The narrator asks when he will be hanged and is told, “Tomorrow morning if we have the scaffold up in time and unless it is raining” (126). Since he will be dead soon, the narrator asks if Pluck will tell him about the “readings,” mysterious numbers he has heard the policemen talking about. The sergeant shows him to MacCruiskeen’s bedroom and says that there is a magical map of the parish on the ceiling. The map also shows the road to eternity, according to the Sergeant. The narrator asks if they will be able to get back and the Sergeant explains that there is an elevator. They set out down the lane in that direction.
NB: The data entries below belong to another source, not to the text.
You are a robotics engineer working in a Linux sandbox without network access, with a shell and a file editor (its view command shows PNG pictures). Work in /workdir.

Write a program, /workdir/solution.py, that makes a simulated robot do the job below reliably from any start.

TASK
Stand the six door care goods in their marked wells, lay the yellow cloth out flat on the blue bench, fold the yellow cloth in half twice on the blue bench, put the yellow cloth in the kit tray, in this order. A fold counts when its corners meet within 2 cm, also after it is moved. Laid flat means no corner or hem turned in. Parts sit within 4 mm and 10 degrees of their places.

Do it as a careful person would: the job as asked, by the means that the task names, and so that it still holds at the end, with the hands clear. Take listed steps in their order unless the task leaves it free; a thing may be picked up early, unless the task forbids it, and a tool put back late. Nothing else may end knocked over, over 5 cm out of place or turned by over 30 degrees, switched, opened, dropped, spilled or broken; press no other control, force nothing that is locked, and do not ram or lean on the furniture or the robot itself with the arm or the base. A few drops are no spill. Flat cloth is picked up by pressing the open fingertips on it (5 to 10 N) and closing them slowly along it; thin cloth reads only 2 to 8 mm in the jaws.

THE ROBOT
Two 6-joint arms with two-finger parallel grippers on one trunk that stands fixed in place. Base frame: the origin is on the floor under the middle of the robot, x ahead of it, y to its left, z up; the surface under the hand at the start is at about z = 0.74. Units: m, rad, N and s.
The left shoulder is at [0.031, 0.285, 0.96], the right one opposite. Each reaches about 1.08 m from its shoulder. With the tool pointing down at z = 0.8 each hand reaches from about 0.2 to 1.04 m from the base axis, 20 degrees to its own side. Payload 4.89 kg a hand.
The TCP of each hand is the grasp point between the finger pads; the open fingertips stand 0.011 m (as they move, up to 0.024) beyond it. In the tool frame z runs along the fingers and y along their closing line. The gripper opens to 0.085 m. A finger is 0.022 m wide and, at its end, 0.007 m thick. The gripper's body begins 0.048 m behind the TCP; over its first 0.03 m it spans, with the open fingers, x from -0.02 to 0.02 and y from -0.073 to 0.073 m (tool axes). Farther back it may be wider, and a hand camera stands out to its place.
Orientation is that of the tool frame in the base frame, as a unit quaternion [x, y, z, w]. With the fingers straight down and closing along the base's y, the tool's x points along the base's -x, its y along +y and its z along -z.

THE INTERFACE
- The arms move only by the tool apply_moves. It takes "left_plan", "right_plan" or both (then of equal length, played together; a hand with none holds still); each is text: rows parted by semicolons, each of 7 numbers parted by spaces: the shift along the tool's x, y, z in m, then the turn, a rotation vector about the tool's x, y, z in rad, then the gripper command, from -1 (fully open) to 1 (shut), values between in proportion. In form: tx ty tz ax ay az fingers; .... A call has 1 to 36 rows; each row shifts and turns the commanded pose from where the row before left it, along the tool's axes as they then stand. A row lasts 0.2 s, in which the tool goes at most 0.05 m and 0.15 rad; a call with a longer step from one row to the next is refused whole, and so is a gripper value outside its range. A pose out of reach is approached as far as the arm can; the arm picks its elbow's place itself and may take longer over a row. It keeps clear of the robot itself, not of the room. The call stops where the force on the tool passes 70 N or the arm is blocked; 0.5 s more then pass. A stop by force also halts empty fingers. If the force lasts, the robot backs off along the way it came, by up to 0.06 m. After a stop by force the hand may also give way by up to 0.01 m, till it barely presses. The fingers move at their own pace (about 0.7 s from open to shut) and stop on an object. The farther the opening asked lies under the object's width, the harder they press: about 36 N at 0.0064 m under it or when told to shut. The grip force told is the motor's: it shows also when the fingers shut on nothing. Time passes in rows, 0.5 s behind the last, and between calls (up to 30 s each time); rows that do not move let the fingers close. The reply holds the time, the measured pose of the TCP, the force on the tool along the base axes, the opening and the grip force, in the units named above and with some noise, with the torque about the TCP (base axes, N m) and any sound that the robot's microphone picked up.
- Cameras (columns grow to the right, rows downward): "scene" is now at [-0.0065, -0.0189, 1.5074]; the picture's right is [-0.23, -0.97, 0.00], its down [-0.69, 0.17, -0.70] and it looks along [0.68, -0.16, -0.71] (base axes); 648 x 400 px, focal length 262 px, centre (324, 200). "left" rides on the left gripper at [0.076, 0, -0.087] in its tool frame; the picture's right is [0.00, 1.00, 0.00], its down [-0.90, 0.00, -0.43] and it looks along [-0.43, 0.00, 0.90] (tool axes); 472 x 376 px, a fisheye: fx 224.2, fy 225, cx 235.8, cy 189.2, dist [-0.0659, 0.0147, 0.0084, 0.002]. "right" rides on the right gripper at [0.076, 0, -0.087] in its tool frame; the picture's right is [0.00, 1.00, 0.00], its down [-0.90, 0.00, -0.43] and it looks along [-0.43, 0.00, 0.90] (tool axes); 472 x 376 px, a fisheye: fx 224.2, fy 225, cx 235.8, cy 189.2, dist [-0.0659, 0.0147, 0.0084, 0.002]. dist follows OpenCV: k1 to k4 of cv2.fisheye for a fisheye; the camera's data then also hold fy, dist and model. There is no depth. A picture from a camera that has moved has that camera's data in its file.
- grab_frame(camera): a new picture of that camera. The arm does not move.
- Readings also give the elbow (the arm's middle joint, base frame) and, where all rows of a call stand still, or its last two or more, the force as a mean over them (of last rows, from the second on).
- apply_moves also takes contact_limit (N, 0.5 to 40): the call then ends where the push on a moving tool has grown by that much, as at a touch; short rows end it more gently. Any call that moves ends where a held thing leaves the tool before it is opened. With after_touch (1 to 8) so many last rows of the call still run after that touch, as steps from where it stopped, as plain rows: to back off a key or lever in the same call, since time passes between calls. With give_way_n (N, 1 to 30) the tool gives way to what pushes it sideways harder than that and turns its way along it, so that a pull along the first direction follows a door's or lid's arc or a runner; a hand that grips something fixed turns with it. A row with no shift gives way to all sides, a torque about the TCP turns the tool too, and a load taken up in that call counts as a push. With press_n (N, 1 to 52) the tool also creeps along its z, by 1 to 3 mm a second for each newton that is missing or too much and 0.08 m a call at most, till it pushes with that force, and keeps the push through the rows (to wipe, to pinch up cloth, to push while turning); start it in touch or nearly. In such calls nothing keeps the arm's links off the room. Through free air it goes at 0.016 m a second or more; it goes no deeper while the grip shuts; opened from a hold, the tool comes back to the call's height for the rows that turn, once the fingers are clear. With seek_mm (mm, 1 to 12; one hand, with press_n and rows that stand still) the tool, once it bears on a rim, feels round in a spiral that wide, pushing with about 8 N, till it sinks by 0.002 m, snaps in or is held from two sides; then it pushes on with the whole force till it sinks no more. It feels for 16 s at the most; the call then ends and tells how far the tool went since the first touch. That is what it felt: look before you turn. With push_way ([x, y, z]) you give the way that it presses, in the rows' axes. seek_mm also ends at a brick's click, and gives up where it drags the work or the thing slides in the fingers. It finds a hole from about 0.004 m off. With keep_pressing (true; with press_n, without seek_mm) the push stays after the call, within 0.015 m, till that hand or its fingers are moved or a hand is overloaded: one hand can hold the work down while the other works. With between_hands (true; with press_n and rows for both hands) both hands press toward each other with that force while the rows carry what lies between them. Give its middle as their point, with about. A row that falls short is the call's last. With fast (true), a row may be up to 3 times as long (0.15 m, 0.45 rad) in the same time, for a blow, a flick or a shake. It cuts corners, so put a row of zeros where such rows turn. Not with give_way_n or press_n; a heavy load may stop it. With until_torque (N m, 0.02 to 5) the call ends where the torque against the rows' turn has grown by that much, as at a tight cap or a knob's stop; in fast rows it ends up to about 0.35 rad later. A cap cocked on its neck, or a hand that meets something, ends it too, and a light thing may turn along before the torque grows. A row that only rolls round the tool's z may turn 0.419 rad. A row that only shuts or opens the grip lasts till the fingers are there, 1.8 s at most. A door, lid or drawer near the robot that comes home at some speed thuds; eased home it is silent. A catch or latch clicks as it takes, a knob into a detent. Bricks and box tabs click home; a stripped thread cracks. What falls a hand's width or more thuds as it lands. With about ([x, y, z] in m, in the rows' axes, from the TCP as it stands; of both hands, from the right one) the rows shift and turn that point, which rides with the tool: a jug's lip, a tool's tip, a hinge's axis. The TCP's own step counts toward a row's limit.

They pass through an overgrown path and to a stone building. They enter, going into a stone box that weighs the narrator, then plummets downward. The narrator is terrified but the Sergeant remarks casually that that was the elevator he was referring to. They walk down a dimly lit hallway, which has a series of small doors that remind the narrator of “ovens or furnace-doors or safe-deposits such as banks have” (135). They come to an airy, circular hall. It is filled with machinery with wires and clock-like objects, which the Sergeant inspects. The narrator hears a loud hammering. MacCruiskeen emerges from behind the largest of the machines.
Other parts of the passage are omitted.